Although the children of Waterford had been educated privately—primarily by Quakers—beginning in the 18th century, it wasn’t until 1867 that the first public school—“Colored ‘A,’ Jefferson District” (now known as the “Second Street School”)—was built at the corner of Fairfax and Second streets by the newly established Freedmen’s Bureau and the Quakers of Philadelphia and Waterford.
In the 1870s Waterford and the rest of Virginia instituted a public school system for white children. In the early days, the village’s school operated as the Waterford Academy. That building burned in 1909 and was replaced a year later by the Greek Revival structure that we now know as the Old School. A number of small private schools ran until about 1950.
The Second Street School
In 1866, Quaker Reuben Schooley (1826-1900) sold his Second Street property to the “colored people of Waterford and vicinity.” The local African-American population, with financial help from the Quakers, erected a school building they could also use for church functions. This is one of the first one-room schoolhouses for black children in Loudoun County and is one of the earliest African-American houses of worship.
The simple one-room frame school on Second Street was built just two years after the Civil War ended. Opened under the auspices of the Freedmen’s Bureau, it was Waterford’s first school for the black community. The Friends’ Association of Philadelphia, Waterford’s local Quaker meeting, and a “colored educational board” provided additional support. The first teacher was Miss Sarah Ann Steer, a Quaker living down the street who had begun teaching pupils at her own home in 1865. Subsequent teachers were all from the black community.
Early classes were large. The District Superintendent’s report to the Freedmen’s Bureau in 1868 recorded 63 students enrolled, with an average attendance of 42. Twenty-eight were older than 16. By the early 1870s the school became part of the county’s new public school system.
The school finally closed its doors in 1957 when Brown v. Board of Education made segregation illegal in the United States. Waterford’s students were bussed to Leesburg to consolidated schools until 1965, when “the new school”—Waterford’s present brick building—was completed, integrated, in that year.
The new building served from the beginning as church as well as school. African Methodist Episcopal services were held here until 1891, when John Wesley Church was built near the mill. One student recalled attending Baptist services at the school around the turn of the century. Black children from the village and nearby farms attended the school until 1957, when it was closed by the School Board. Recognizing its historical significance, the Waterford Foundation acquired the building in 1977.
Second Street School Living History Program
Since 1984, third- and fourth-grade students from Loudoun County and neighboring areas have been recreating a school day in 1880 by taking on the roles of the African-American children who actually attended the school at that time.

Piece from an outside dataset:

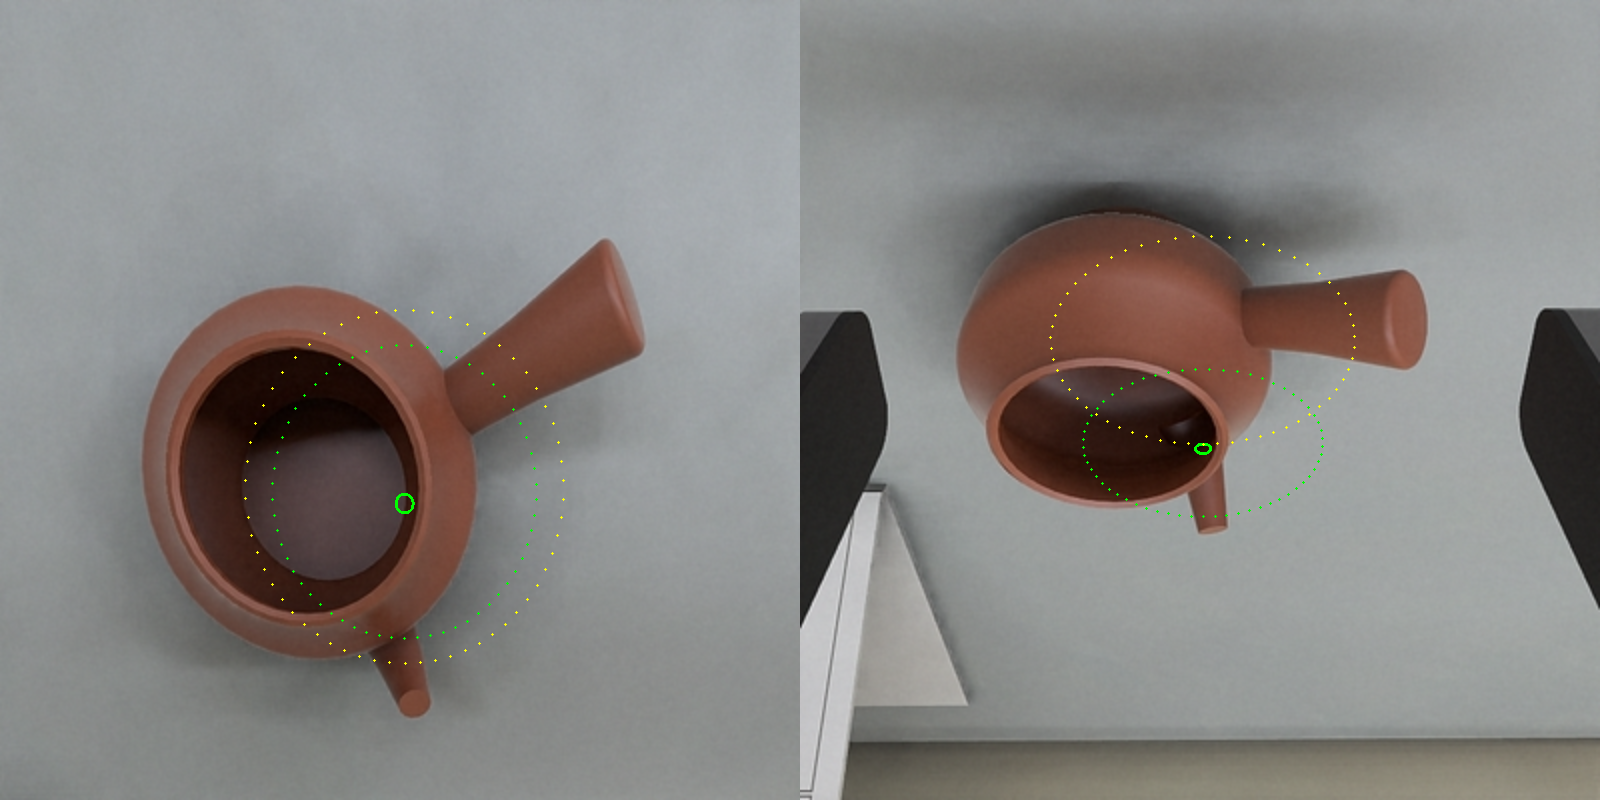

The Foundation’s Second Street School Living History program, developed with the help of the National Endowment for the Humanities, fosters an appreciation of the opportunities and limitations faced by black children in a segregated one-room school. Recitation, seat work with slates and copy books, memory exercises, and a spelling bee are part of the two-hour school “day.”
Waterford Foundation volunteers take on the identities of the teacher, Miss Aura Nickens, and her assistant, Miss Lizzie Simms. The program reaches some 1,500 young scholars during a five-week fall session and a nine-week spring term each year. To reach an even greater audience with Waterford’s cultural history, interactive Second Street School and African-American history modules are now available. Visit this link to experience life as a student in Waterford in 1880. See how a student would learn, play, read, write, and even be punished.
Teachers: Sign up for the program for the 2013-14 school year begins in August. Phone or email the foundation for more information.
The Waterford Old School
The public school for the white children in Waterford incorporated Quaker Elisha Walker’s private “Waterford Academy. ” When the Academy burned down in 1909, the following year the school building we know today as the “Old School” was constructed on five acres at the northeastern entry point to the village.
The building was expanded in 1928 to include a large auditorium and hallway connecting to the classroom building. The school served the white students of Waterford until 1957. It stopped operating the same year the Second Street School was closed.
For 80 years those two structures—classroom building and auditorium—played a vital role in the life of the Waterford area. Then, on January 25, 2007, a fire ignited in the basement of the auditorium and engulfed the building in flames.
Fire companies from many Loudoun County (and even some Maryland) jurisdictions battled to extinguish the three-alarm blaze and save the classroom portion of the wooden structure. The auditorium was a total loss. (The Loudoun County Fire Department ruled the fire to be accidental, starting in the basement of the auditorium, in or near the propane furnace.)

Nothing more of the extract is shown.